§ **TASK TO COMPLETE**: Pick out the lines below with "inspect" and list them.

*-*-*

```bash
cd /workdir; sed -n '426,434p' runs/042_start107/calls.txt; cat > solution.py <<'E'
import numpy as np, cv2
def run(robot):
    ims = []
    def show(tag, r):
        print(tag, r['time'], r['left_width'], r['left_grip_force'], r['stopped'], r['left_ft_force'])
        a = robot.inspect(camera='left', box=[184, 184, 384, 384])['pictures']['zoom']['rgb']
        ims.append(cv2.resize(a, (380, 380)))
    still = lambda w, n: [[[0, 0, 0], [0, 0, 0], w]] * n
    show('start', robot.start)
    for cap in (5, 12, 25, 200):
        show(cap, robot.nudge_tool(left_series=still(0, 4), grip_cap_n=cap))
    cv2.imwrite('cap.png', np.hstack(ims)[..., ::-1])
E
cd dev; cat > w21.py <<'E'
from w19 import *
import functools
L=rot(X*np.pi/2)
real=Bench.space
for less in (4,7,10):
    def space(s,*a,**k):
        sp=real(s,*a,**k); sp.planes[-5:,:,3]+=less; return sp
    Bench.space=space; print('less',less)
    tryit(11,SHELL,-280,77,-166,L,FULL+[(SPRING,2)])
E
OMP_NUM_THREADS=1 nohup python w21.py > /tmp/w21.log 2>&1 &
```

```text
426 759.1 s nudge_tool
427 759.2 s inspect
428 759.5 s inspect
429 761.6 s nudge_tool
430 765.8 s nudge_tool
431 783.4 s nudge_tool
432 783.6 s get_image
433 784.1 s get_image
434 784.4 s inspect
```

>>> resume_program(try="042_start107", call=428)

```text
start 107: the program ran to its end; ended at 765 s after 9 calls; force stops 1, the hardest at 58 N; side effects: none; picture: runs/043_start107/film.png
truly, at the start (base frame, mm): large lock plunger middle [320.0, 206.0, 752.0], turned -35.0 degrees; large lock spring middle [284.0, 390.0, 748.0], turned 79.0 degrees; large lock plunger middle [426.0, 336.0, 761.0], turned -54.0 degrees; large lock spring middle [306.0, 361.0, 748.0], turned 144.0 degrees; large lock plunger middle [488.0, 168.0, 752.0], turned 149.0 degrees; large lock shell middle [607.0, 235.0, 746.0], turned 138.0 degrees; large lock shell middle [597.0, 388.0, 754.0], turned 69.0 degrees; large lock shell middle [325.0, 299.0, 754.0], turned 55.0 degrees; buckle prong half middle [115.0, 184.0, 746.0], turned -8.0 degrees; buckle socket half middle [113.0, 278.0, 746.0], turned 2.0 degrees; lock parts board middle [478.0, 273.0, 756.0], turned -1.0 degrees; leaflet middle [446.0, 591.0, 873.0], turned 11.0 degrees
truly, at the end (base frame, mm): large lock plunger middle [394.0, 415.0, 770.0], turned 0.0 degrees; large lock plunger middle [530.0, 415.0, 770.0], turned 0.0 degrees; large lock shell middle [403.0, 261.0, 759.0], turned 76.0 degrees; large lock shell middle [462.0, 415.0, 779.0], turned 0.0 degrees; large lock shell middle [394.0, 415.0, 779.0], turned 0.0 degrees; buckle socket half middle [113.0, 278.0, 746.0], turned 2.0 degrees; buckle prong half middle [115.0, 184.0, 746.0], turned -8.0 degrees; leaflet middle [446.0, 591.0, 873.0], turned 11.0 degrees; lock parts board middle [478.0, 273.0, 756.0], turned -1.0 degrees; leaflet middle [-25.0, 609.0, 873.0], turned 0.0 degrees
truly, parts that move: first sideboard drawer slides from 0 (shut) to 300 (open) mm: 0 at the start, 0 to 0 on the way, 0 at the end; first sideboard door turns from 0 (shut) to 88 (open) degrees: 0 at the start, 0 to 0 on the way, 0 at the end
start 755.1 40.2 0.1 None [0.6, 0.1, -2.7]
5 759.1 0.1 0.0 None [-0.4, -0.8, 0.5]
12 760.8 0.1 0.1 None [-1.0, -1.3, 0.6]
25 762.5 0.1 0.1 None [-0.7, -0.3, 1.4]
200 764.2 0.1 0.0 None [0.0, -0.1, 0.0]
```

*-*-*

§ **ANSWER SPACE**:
        a = robot.inspect(camera='left', box=[184, 184, 384, 384])['pictures']['zoom']['rgb']
427 759.2 s inspect
428 759.5 s inspect
434 784.4 s inspect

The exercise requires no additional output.